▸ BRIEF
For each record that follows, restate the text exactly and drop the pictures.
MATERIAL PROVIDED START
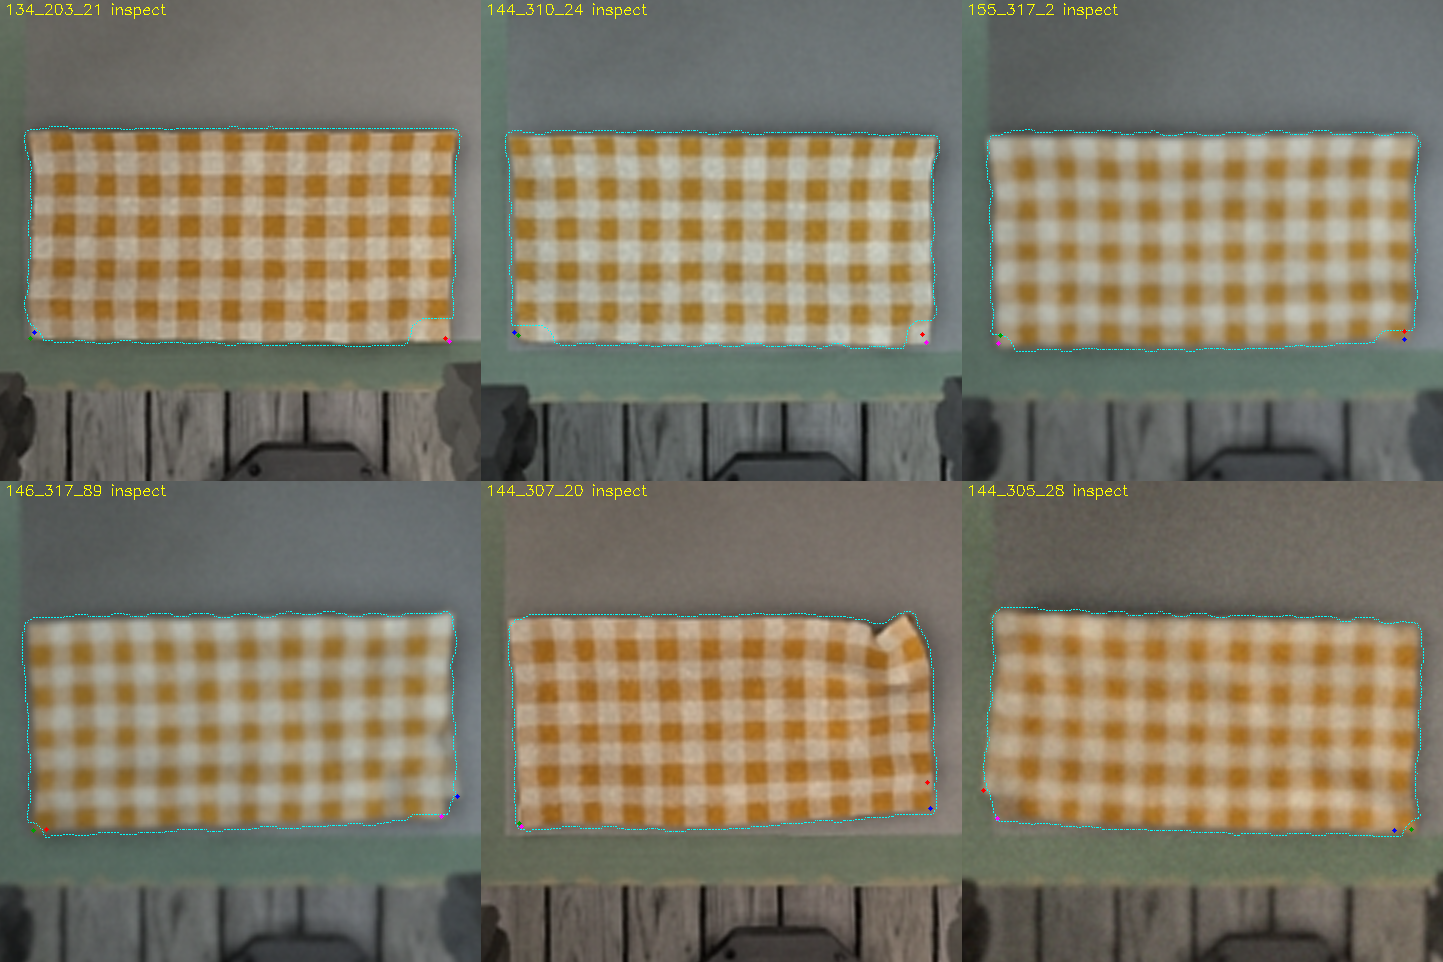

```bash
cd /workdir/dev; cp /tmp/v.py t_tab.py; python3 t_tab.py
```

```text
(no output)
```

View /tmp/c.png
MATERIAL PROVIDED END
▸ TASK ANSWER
```bash
cd /workdir/dev; cp /tmp/v.py t_tab.py; python3 t_tab.py
```

```text
(no output)
```

View /tmp/c.png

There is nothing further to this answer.